{ "title": "Suda Yaşayan Canlılar", "image": "https://www.su.gen.tr/images/suda-yasayan-canlilar.JPG", "date": "21.01.2024 06:57:00", "author": "Kanver", "article": [ { "article": "
Suda yaşayan canlılar, karada yaşayan canlılara oranla oldukça fazla sayıdadır. Su altı hem bitki çeşitleri hem de hayvan çeşitleri bakımından oldukça zengin bir habitattır. Su altına hâkim olan yegâne tür ise balıklardır. Dünya üzerinde bulunan tatlı ve tuzlu sularda yaşayan binlerce farklı balık türü keşfedilmiştir. Su altına hâkim olmalarının sebebi de söz konusu habitatta besin zincirinin en tepesinde bulunmalarından kaynaklanmaktadır.

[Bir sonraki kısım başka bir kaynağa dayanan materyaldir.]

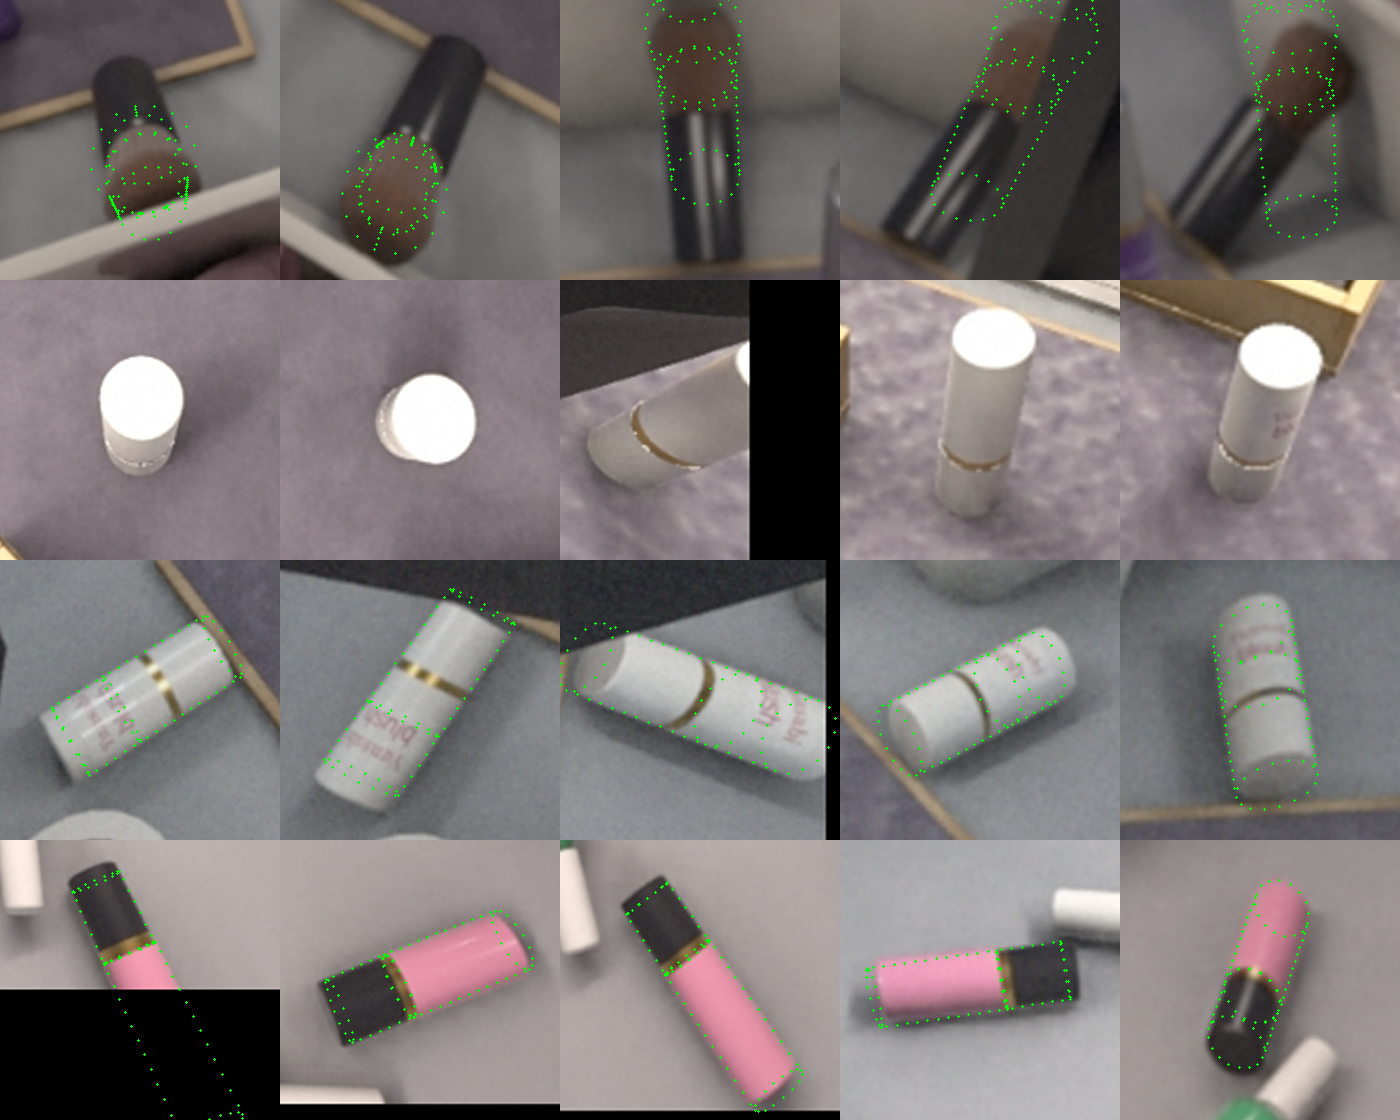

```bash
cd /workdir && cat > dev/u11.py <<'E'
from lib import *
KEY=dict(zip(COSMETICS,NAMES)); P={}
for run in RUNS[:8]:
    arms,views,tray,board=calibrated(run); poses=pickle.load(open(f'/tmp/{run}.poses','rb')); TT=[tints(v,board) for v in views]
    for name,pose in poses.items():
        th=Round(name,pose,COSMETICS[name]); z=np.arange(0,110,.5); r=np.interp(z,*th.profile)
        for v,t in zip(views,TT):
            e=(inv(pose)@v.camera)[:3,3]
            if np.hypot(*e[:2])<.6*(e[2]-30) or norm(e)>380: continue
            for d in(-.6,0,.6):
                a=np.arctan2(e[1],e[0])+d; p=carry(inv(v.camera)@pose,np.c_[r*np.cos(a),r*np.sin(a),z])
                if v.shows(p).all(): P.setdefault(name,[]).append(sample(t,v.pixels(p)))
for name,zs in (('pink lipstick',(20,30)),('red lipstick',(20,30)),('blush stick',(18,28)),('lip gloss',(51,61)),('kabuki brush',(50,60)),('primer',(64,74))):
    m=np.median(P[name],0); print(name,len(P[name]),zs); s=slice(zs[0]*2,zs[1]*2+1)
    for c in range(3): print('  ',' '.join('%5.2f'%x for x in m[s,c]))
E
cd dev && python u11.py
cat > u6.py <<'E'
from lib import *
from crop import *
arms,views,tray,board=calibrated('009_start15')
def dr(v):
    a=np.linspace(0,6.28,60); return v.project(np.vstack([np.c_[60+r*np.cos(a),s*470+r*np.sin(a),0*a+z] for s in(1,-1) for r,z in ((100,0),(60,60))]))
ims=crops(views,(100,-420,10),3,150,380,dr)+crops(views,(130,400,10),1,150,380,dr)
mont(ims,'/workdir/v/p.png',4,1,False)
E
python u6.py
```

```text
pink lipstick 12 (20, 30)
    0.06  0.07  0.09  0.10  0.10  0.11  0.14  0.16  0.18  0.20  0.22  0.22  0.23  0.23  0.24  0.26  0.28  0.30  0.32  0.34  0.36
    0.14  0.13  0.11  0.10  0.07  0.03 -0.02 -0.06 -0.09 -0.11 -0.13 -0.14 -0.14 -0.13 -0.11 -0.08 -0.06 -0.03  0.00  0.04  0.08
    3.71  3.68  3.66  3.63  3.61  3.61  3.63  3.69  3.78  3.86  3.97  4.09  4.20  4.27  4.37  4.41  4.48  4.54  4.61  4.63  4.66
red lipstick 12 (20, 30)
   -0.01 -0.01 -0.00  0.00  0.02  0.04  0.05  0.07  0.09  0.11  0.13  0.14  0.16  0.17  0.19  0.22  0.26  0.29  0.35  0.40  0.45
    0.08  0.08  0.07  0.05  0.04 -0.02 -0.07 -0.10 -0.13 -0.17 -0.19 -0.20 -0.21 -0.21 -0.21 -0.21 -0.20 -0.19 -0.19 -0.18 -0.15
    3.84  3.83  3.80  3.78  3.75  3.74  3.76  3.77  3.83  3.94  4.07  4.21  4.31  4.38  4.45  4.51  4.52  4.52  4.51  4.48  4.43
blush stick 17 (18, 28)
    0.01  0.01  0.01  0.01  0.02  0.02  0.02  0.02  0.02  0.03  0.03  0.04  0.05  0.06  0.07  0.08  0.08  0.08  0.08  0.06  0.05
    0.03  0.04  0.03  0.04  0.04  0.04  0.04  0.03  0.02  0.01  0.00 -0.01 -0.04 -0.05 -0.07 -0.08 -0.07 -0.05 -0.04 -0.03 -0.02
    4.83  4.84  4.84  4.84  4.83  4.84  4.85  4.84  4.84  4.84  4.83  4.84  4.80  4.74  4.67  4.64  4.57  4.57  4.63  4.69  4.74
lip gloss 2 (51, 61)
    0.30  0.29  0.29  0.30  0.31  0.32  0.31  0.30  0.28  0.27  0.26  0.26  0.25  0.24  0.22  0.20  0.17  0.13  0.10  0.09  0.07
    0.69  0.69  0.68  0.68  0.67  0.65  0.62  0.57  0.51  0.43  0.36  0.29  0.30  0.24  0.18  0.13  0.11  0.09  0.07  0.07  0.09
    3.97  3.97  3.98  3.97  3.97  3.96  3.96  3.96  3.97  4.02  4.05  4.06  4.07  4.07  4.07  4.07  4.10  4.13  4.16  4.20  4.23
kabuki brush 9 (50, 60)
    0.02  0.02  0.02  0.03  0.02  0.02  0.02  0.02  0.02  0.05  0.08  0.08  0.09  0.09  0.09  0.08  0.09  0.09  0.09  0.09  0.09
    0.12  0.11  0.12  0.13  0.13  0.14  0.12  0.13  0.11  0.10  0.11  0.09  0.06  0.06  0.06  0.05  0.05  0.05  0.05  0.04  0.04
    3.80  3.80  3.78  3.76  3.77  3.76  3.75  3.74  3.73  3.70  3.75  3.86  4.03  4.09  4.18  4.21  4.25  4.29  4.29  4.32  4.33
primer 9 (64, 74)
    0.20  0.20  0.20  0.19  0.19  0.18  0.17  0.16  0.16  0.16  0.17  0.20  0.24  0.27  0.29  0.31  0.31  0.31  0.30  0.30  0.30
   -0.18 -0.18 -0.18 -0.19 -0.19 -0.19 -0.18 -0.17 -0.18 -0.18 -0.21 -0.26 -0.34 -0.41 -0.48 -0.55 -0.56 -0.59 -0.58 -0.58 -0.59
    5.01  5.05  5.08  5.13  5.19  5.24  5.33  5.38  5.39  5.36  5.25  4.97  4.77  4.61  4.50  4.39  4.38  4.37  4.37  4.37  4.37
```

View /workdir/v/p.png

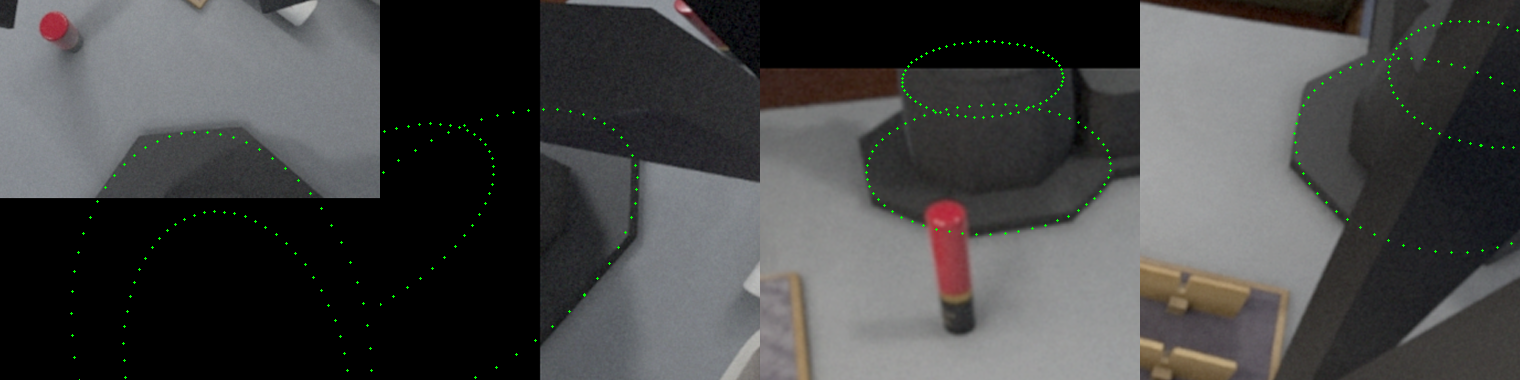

Suda yaşayan canlılar arasında en büyüğü Mavi Balina'dır. Memeli sınıfına dahil olan bu canlının bir diğer adı Gök Balina'dır. Mavi balinalar, günümüze kadar keşfedilenler arasında yaşayan en büyük canlı türüdür. Yetişkin bir mavi balinanın ağırlığı 160 tonu ve boyu da 33 metreyi bulabilmektedir. Bu ağırlık da yaşayan en büyük kara hayvanı olan yetişkin bir filin yaklaşık 20 katıdır. Sürü halinde gezen hayvanlar olmayıp, bu zamana kadar çiftler halinde bulundukları iki duruma rastlanmıştır: Çiftleşme anı ve anne ile yavrusu. Bir yıllık gebelik dönemleri tespit edilen mavi balinalar, iki - üç yılda bir doğum yapar. Mavi balinalar dişsiz bir balina çeşididir ve suyun içerisinde bulunan planktonlarla beslenir. Ortalama ömürlerinin 80 yıl olduğu düşünülmektedir.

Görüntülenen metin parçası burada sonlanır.